Notre prémisse était que d’éventuelles interprétations cognitives d’expérience de vie avec la SLA augmenteraient la probabilité de sentiments d'aversion et de haine. Si c’était le cas, les cliniciens pourraient travailler avec les pALS pour leur apprendre à interpréter les choses qui leur arrivent de façon moins émotionnelle et psychologiquement moins menaçante. C'est aussi l'observation personnelle d’Oster, le premier auteur de cet article. Dans sa propre « étude d’un cas », Oster a prétendu avoir une expérience plus positive de sa vie avec la SLA parce qu'il travaille déjà depuis 12 ans avec un psychanalyste-psychologue. Ainsi, il ressent moins de haine et d’aversion de la SLA. Oster a appris à voir le monde différemment grâce au fait qu'il a appris à interpréter et à comprendre sa vie avec la SLA. Il n’y a, à cet égard, aucune matière comparative pour la SLA. Cependant, le fait que le traitement psychologique de personnes atteintes de maladies chroniques possède un grand potentiel d'amélioration de leur bien-être, de réduction de leur haine de la maladie et d’augmentation de son acceptation, est bien documenté.

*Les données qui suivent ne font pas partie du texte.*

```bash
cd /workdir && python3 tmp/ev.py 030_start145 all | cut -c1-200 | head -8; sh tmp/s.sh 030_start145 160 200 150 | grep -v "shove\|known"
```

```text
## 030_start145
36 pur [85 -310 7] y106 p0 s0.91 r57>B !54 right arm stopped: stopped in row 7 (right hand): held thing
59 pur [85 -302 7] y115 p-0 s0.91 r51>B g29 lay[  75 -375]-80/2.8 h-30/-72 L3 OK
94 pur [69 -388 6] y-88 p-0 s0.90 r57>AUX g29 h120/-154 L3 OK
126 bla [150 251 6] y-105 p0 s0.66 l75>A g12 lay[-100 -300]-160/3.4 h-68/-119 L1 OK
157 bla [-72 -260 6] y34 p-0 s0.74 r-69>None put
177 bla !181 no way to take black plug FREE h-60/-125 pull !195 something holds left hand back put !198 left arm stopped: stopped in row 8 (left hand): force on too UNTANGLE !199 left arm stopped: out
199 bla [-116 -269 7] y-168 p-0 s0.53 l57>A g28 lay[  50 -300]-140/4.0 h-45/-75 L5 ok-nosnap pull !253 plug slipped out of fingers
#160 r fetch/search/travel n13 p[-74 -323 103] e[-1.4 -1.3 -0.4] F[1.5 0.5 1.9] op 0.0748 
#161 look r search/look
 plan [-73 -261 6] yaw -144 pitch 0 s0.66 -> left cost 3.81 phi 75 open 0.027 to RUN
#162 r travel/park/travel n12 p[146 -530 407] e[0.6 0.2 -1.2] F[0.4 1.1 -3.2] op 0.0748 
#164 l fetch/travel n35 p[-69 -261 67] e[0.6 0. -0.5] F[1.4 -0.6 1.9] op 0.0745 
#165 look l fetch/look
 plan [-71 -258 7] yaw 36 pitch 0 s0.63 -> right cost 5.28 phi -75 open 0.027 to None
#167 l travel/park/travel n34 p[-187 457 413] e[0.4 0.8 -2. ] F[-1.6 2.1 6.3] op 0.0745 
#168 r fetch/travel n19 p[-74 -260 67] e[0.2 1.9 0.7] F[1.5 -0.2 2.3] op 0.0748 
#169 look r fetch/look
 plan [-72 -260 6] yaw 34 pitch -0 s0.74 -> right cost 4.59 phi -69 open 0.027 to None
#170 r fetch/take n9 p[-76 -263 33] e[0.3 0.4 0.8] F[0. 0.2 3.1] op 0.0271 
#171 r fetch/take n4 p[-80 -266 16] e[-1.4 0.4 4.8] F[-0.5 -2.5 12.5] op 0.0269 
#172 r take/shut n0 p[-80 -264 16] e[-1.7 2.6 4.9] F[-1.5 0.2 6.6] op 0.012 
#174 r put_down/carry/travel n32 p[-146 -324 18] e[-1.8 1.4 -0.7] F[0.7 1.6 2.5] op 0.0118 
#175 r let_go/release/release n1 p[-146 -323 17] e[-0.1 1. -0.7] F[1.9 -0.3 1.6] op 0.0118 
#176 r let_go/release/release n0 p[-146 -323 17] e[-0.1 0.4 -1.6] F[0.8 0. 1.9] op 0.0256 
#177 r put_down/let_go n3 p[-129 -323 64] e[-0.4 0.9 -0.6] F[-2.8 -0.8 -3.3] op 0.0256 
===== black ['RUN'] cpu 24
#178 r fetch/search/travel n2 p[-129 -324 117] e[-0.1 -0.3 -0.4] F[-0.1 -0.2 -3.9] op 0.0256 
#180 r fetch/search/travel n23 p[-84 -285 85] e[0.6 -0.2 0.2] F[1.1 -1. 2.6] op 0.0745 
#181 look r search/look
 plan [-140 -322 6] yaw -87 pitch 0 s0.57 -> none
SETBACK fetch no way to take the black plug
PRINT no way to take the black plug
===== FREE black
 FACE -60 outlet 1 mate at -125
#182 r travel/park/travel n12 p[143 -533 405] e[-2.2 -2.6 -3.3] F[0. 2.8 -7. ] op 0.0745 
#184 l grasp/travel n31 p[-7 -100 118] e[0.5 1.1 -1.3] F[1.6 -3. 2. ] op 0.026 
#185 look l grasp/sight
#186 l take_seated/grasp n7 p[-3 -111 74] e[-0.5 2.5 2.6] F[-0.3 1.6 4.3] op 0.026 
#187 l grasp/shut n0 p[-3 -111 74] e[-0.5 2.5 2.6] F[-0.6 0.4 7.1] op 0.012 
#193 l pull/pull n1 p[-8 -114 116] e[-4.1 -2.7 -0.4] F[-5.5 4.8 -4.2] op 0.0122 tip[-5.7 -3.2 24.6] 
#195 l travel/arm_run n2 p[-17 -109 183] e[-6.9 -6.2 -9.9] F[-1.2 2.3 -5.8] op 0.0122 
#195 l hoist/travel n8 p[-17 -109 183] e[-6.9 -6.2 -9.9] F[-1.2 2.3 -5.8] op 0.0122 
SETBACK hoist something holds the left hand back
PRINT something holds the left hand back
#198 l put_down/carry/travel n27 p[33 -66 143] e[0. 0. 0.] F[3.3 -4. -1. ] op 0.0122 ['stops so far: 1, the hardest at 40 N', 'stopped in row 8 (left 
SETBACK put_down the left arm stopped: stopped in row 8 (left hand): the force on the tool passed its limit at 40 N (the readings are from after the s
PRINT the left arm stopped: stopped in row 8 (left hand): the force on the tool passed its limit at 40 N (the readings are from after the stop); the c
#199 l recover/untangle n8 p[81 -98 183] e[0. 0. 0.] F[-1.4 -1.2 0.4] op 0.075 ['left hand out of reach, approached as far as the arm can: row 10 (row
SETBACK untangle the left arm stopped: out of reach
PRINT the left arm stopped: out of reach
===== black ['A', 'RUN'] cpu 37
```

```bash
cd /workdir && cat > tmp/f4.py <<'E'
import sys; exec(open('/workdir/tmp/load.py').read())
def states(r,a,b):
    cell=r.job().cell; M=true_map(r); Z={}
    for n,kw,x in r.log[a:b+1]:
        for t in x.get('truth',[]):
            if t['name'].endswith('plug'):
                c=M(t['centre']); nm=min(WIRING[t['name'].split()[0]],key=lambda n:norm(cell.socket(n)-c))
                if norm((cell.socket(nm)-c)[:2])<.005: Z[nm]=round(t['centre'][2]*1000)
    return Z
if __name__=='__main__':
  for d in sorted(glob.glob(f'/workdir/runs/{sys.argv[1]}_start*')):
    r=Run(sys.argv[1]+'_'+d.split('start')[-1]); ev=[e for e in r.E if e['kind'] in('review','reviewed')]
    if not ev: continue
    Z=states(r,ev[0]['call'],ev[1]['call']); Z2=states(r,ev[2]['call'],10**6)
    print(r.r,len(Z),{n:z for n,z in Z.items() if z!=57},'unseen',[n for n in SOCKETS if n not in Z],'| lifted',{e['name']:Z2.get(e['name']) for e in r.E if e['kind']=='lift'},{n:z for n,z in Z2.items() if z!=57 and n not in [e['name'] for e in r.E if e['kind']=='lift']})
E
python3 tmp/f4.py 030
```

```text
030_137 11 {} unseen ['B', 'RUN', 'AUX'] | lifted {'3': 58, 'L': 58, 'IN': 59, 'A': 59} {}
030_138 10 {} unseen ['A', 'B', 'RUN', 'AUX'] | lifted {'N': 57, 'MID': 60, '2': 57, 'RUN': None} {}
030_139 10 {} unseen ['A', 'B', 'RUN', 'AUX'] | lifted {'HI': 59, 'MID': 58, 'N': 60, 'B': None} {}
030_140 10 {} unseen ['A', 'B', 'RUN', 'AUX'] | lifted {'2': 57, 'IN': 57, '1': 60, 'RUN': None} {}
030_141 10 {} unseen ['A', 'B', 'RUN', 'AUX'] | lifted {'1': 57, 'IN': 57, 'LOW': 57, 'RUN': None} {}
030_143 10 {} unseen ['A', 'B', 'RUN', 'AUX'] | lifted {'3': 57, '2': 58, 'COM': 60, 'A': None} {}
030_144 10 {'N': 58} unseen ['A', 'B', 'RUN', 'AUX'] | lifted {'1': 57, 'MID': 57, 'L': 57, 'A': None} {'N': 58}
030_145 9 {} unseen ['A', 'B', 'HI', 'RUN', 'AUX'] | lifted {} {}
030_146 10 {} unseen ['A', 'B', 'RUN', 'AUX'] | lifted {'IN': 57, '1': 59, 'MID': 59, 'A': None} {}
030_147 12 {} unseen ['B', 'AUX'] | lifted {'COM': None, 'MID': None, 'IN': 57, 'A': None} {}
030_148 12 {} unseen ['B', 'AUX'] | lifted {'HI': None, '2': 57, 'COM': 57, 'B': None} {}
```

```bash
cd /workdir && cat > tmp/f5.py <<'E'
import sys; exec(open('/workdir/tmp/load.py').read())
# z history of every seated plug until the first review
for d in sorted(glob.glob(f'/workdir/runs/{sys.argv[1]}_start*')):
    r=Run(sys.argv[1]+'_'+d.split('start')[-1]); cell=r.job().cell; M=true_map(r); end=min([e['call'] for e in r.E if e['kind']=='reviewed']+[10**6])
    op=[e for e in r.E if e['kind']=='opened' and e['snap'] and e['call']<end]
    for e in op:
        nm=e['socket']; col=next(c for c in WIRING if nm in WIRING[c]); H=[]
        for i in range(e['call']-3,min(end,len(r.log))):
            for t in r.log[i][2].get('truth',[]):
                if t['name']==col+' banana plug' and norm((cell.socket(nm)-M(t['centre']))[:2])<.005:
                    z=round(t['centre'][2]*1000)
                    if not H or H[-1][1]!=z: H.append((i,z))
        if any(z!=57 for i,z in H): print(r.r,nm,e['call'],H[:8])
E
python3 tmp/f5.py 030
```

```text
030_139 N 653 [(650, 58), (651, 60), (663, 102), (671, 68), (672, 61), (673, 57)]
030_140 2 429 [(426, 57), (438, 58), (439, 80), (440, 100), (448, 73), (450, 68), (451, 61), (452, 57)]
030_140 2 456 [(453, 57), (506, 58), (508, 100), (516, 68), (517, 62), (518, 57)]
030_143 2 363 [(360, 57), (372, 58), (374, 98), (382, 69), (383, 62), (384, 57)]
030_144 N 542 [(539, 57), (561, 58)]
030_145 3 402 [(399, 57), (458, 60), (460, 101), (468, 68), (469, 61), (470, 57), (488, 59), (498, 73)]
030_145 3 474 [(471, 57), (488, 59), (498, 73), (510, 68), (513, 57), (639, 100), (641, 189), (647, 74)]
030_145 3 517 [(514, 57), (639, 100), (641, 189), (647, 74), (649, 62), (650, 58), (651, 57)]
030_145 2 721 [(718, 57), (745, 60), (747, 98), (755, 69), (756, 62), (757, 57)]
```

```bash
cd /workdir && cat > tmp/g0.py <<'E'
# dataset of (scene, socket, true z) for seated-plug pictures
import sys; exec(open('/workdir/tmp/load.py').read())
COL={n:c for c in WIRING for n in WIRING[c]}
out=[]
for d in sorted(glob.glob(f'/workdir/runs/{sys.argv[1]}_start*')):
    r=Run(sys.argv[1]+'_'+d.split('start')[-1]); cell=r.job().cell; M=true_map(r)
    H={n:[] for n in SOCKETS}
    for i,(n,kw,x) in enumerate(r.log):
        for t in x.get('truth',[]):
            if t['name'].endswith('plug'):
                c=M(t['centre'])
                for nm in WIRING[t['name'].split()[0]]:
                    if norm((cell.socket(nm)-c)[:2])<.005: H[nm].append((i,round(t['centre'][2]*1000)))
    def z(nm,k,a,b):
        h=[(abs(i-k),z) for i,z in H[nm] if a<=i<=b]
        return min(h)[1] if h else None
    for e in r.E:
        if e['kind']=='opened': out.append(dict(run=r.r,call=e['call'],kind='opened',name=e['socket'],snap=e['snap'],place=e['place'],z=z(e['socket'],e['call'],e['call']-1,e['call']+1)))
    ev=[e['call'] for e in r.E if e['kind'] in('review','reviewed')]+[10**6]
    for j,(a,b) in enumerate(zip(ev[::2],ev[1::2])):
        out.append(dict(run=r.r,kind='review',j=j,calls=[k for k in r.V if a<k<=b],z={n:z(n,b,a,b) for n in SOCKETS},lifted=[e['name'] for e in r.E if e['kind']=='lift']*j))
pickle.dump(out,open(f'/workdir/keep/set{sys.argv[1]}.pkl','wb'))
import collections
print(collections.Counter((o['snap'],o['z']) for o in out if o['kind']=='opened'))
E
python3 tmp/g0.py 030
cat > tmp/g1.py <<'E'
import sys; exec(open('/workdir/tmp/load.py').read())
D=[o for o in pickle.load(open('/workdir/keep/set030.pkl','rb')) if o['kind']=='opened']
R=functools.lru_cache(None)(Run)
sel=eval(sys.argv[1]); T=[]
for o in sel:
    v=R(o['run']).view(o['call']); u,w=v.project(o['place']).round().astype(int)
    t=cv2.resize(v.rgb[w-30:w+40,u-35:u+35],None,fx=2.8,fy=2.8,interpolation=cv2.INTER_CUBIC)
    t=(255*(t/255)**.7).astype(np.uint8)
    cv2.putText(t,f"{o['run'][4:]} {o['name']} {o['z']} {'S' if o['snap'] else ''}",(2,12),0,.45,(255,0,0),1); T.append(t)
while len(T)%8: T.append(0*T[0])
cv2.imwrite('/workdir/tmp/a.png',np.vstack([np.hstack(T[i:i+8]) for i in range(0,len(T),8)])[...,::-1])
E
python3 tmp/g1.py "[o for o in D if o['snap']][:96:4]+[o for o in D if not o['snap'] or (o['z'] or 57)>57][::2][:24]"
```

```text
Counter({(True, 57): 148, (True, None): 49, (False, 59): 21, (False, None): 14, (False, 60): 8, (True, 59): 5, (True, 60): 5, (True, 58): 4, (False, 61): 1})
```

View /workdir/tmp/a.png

Le fait que les femmes ressentent un degré plus élevé d'aversion et de haine de la SLA est important. Cela a, peut-être, à voir avec des différences culturelles : les hommes sont plus habitués à recevoir des soins, les femmes ont plus facilement le sentiment que leur corps malade est perçu comme émotionnant ou même répugnant. En outre, les femmes semblent accepter moins facilement des soins physiques pratiqués par des tiers.

Poser des questions sur l'aversion des soignants est une façon d’étudier certains aspects des soins. Il est possible que des pALS soient accablés par un sentiment de culpabilité envers leurs soignants car ils se sentent un fardeau. Si un soignant exprime des sentiments négatifs envers la SLA, cela peut affecter la qualité de vie du pALS. Des études antérieures ont démontré qu'une dépression chez le soignant peut également induire une dépression chez le pALS.

Enfin, les chercheurs insistent eux-mêmes sur les limites de cette étude. La sélection des répondants est assez petite, les participants se sont sélectionnés eux-mêmes en participant à l’étude et la proportion hommes/femmes n'est pas représentative. Ce sont des lacunes qui risquent d'empêcher d’en tirer des conclusions statistiques.

Conclusions
Les principales constatations tendent à indiquer que la haine, le ressentiment et l’espoir devraient devenir les thèmes les plus importants des futures études SLA. Ces thèmes jouent un rôle de premier plan dans le processus d'acceptation de la SLA, ils devraient aussi être traités sur le plan clinique. En particulier le développement d'interventions psychologiques spécifiques ou la recherche sur l’application de traitements psychologiques existants aux pALS seraient importants pour améliorer la qualité de vie des patients et de leurs soignants.